Sharplin v. Casualty Reciprocal Exchange

628 So. 2d 217, 1993 La. App. LEXIS 3665, 1993 WL 500516
CourtLouisiana Court of Appeal
DecidedDecember 1, 1993
DocketNo. 24985-CA
StatusPublished

This text of 628 So. 2d 217 (Sharplin v. Casualty Reciprocal Exchange) is published on Counsel Stack Legal Research, covering Louisiana Court of Appeal primary law. Counsel Stack provides free access to over 12 million legal documents including statutes, case law, regulations, and constitutions.

Bluebook
Sharplin v. Casualty Reciprocal Exchange, 628 So. 2d 217, 1993 La. App. LEXIS 3665, 1993 WL 500516 (La. Ct. App. 1993).

Opinions

VICTORY, Judge.

Arthur Sharplin, mortgagee and loss payee, filed suit to recover for alleged insured losses to a metal warehouse under the vandalism provision in a commercial property policy issued by Casualty Reciprocal Exchange (CRE). Finding coverage under the policy, the trial court awarded Sharplin recovery, together with penalties and attorney’s fees. We reverse in part, and remand with instructions.

FACTS

On December 30, 1980, Sharplin sold a shell metal warehouse to Robert and Mildred Johnson by credit deed, creating a mortgage on the property in favor of Sharplin. The Johnsons finished the inside of the building and thereafter used it to conduct several businesses, primarily Titan Aluminum Co., which manufactured doors and windows. The Johnsons purchased insurance on the property from appellant, Casualty Reciprocal Exchange (CRE), naming Sharplin as the loss payee under the policy.

In 1989, Sharplin filed a foreclosure suit against the Johnsons for nonpayment. However, the Johnsons filed for bankruptcy and the foreclosure proceedings were stayed. In December of 1990, while in the midst of the bankruptcy proceedings, the Johnsons1 were ordered to relinquish the property to the bankruptcy trustee. When Sharplin examined the building shortly after their departure, he found the building “broom clean,” but stripped of virtually all of the improvements added by the Johnsons since 1980. As loss payee under CRE’s policy, Sharplin filed suit on June 6, 1991, claiming that CRE provided coverage for the replacement and installation costs of the items removed2 from [219]*219the premises and for property damage sustained.

Following trial, the trial court found CRE liable to Sharplin for $20,431.48 in “damages,” $2,043.14 in penalties, and $7,500 in attorney’s fees. The court did not allow recovery for an outdoor sign, which was not found to be a component part of the building, and the indoor glass panels, which were specifically excluded by policy language. CRE suspensively appealed the trial court’s judgment.

DISCUSSION

It is undisputed that at the time that the alleged events occurred Sharplin, as named mortgage holder of the insureds’ property, qualified as loss payee under CRE’s commercial policy. It is also clear that either the Johnsons or their employees were the parties that removed the items taken in December 1990. Further, it is undisputed that all of the items for which recovery was sought (excluding the outdoor sign) were component parts of the building subject to Sharplin’s mortgage since they were securely fastened to a wall or the foundation of the building, or served as part of the electrical, heating/cooling, or plumbing systems of the building.
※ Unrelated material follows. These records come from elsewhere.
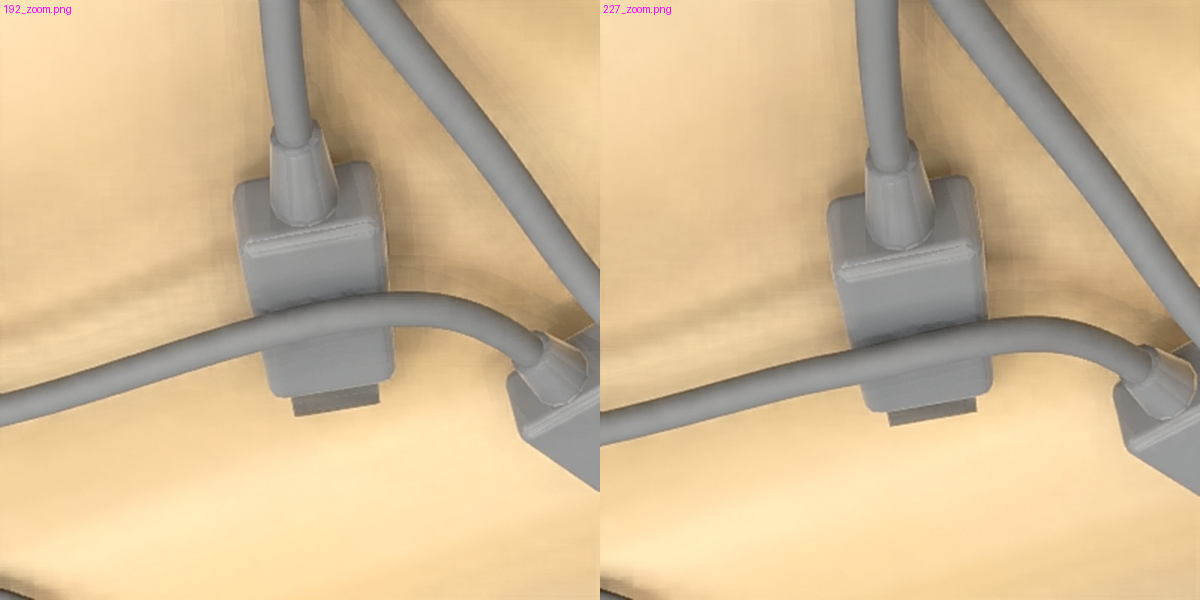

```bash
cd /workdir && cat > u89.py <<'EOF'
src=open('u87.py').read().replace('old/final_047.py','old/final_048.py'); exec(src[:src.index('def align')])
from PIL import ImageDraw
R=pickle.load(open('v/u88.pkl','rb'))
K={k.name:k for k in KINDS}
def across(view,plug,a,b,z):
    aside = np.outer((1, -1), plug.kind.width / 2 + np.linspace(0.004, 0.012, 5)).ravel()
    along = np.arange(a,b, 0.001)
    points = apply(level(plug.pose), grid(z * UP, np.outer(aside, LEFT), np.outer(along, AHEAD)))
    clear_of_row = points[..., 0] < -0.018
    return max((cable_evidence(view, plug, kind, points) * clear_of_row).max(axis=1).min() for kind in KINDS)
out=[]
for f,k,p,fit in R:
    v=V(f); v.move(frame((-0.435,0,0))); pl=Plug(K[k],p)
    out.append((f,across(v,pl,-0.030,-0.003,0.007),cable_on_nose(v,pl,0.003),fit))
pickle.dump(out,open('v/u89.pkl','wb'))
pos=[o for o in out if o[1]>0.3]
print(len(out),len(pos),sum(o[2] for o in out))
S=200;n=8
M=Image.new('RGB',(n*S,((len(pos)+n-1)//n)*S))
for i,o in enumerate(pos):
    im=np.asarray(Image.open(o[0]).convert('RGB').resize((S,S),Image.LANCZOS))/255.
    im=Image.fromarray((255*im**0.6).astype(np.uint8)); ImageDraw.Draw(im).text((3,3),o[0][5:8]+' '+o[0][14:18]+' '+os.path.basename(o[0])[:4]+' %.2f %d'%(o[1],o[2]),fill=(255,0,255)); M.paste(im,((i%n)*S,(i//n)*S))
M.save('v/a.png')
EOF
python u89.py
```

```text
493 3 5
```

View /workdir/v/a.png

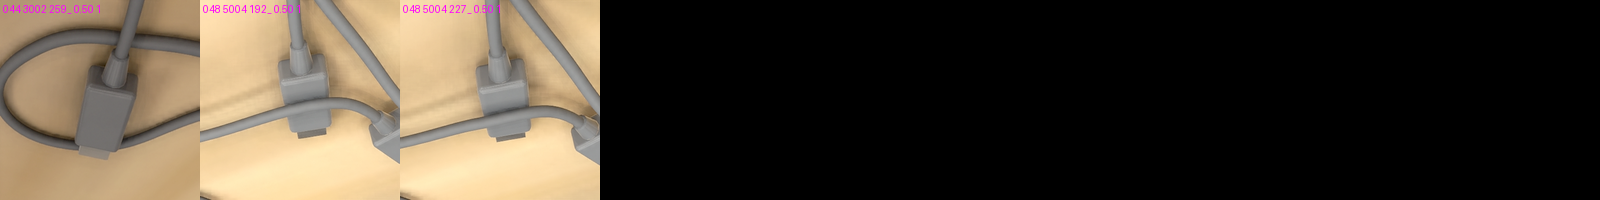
See LSA-C.C. Art. 466. The prime question before this court is whether the trial court erred in holding that the “vandalism” provision of the CRE-issued policy provided coverage for many of these items.

An insurance policy is a contract and the rules established for the construction of written instruments apply to contracts of insurance. The intention of the parties is to be determined in accordance with the plain, ordinary and popular sense of the language used in the agreement and by giving consideration on a practical, reasonable and fair basis to the instrument in its entirety. Commercial Union Ins. Co. v. Piker, 557 So.2d 717 (La.App. 2d Cir.1990); Dear v. Blue Cross of Louisiana, 511 So.2d 73 (La.App. 3d Cir.1987).

In an action on an insurance policy, a party seeking recovery has the burden of proving facts which bring his claims within the coverage of the policy. Commercial Union Ins. Co. v. Piker, supra; Oliver v. Saia, 510 So.2d 770 (La.App. 1st Cir.1987), writ denied, 514 So.2d 463 (La.1987).

The policy in question provides coverage for direct physical damage to or loss of covered property only if it is a result of specified types or causes of loss; i.e., fire, lightning, explosion, wind storm or hail, smoke, riot or civil commotion, vandalism, sprinkler leakage, etc. There is no coverage for losses occurring from other causes, including theft. The policy’s vandalism clause provides:

8. Vandalism, meaning willful and malicious damage to, or destruction of the described property. We will not pay for loss or damage to glass (other than glass building blocks) that is part of a building, structure, or an outside sign; (a) but we will pay for loss or damage to other property caused by or resulting from breakage of glass by vandals; (b) caused by or resulting from theft, except for building damage caused by the breaking in or exiting of burglars.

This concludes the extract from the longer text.